Ancient tradition in Goa

Hinduism is the majority religion of people living in Goa. According to the 2011 census, in a population of 1,458,545 people, 66.08% were Hindu.

== History and roots ==
Due to the Christianisation of Goa, over 90% of the Goans in the Velhas Conquistas became Catholic by the 1700s. The Novas Conquistas, which came under Portuguese rule later, remained majority Hindu.

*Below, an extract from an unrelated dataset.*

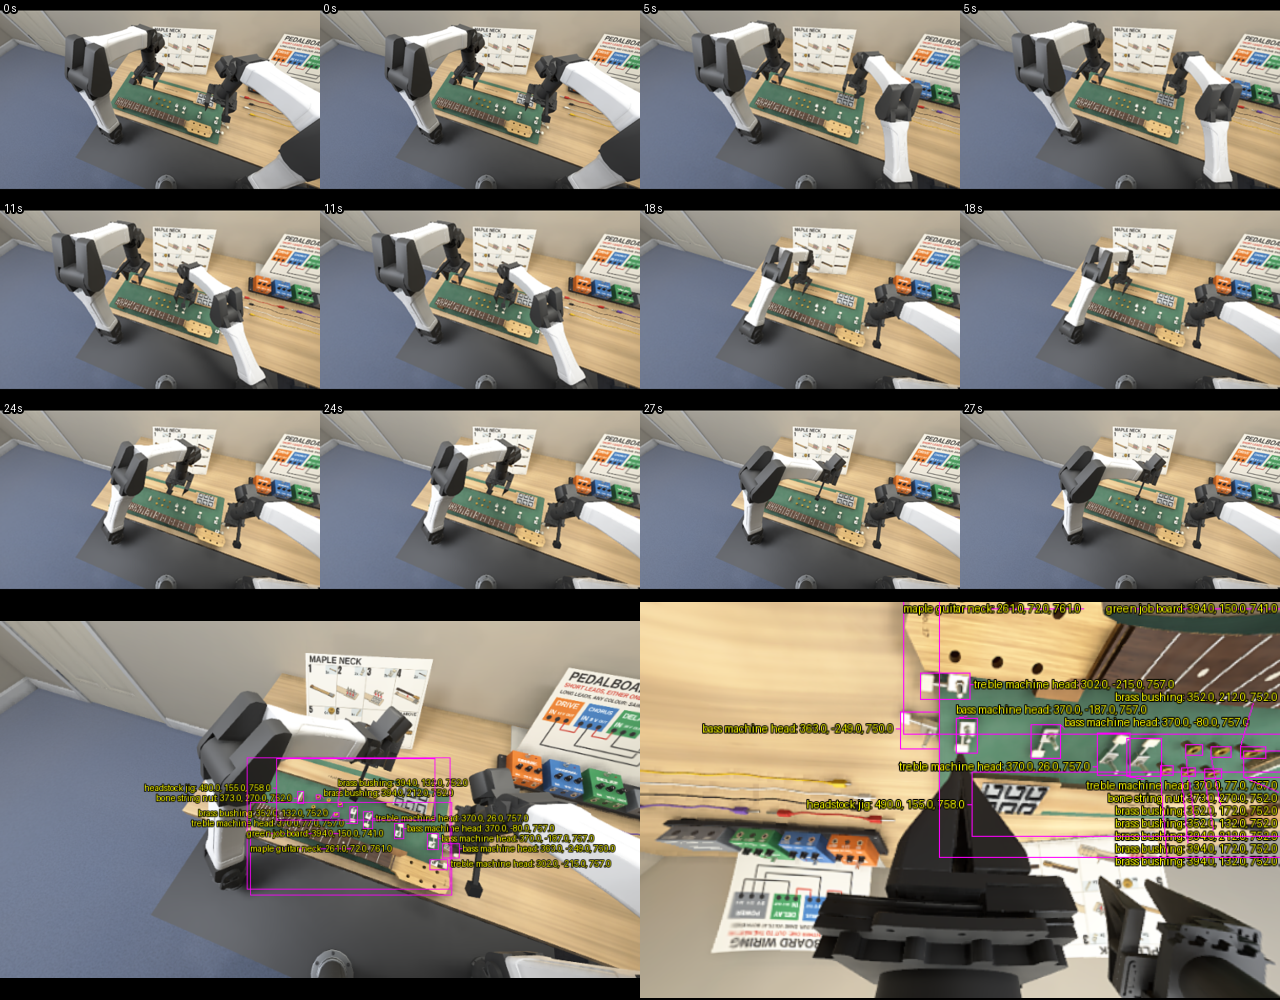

Goan emigration to British India and the rest of the world, and corresponding immigration of non-Goan labour from India to work in mines in 1950s led to Hindus eventually becoming the majority of people residing in Goa by the 1960 census carried out by the Portuguese.

The massive influx of non-Goan immigrants from other states of India since the Annexation of Goa has further increased the Hindu population resident in Goa. Traditions of ethnic Goan Hindus after 1961 include festivals with processions wherein the deities are taken from the newly built temples in the Novas Conquistas to their original sites in the Velhas Conquistas. In 2022, the Goa government announced plans for reconstruction of temples destroyed during the early colonial Portuguese regime.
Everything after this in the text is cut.